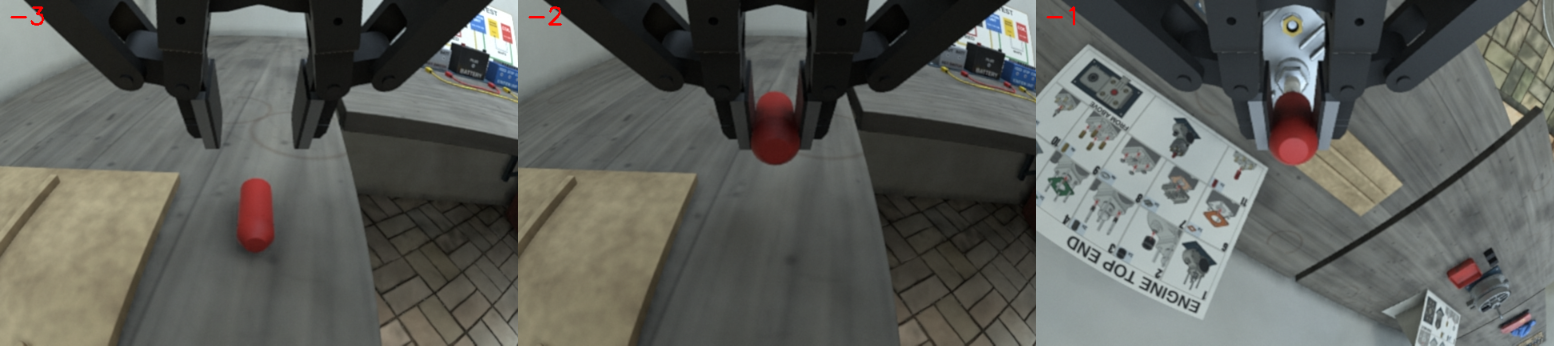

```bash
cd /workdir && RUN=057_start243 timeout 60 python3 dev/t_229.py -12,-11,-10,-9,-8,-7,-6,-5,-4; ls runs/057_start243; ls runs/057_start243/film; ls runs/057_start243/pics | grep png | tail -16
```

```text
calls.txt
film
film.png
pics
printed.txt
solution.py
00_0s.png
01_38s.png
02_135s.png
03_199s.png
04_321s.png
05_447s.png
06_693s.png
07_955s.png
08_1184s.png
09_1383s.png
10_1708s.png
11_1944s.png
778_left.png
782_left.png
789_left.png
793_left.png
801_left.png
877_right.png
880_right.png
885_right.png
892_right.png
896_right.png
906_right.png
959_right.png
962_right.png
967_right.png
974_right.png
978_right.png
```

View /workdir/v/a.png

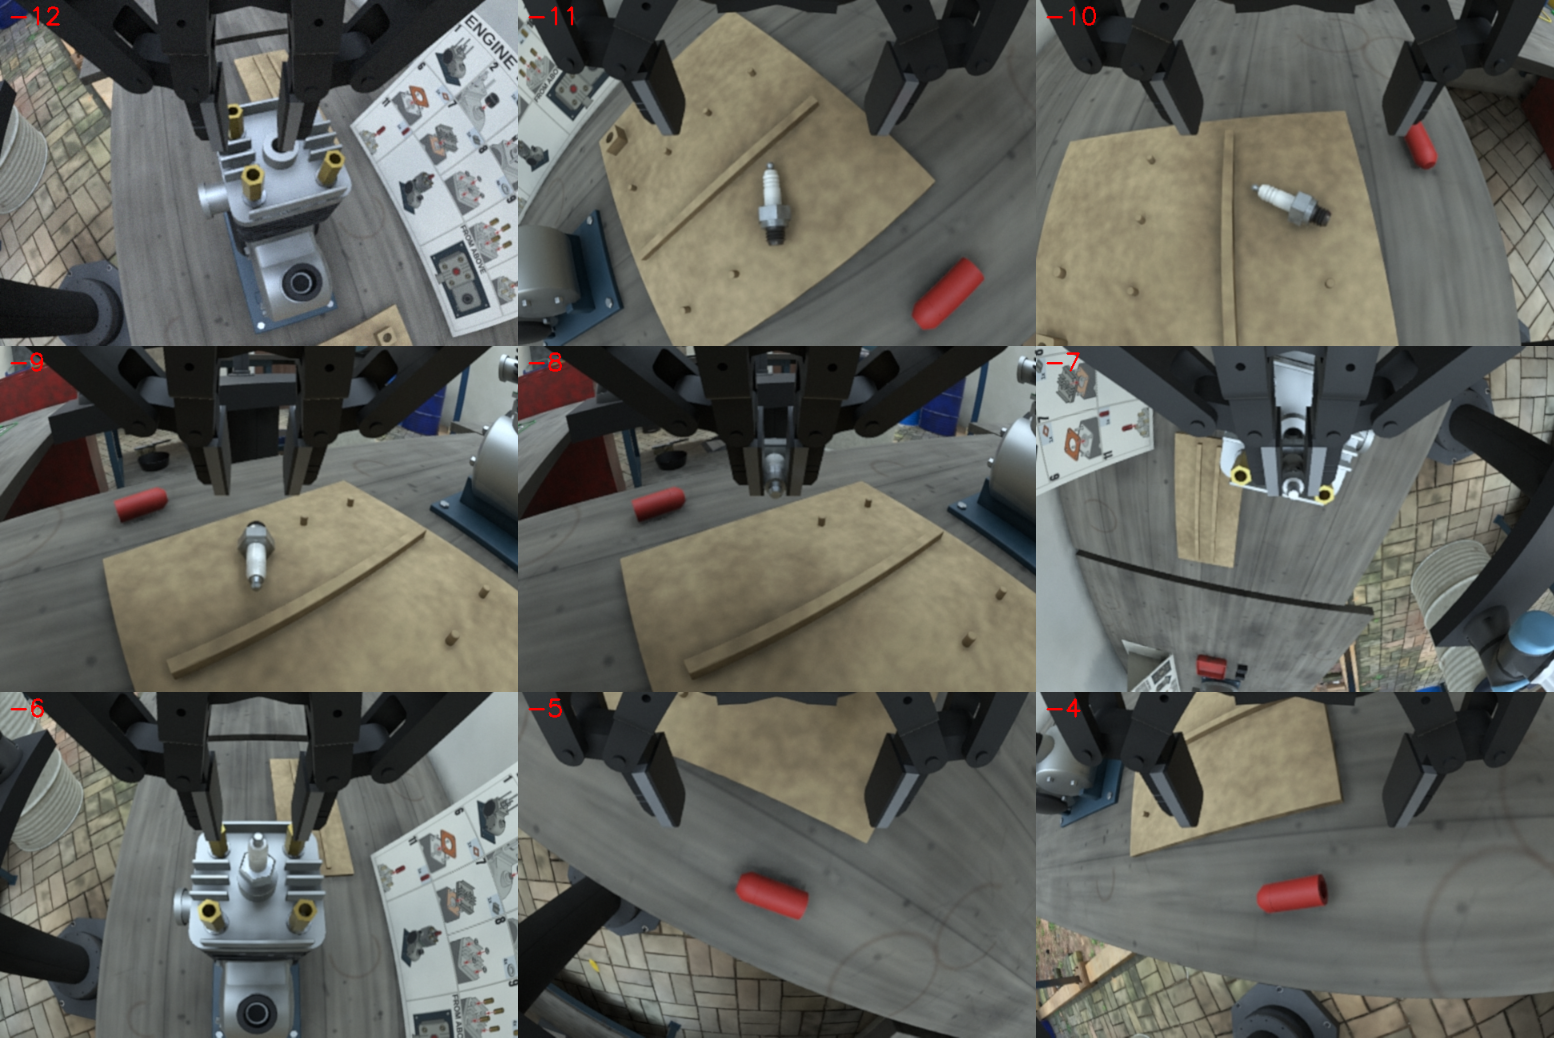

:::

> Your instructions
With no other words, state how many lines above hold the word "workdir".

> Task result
2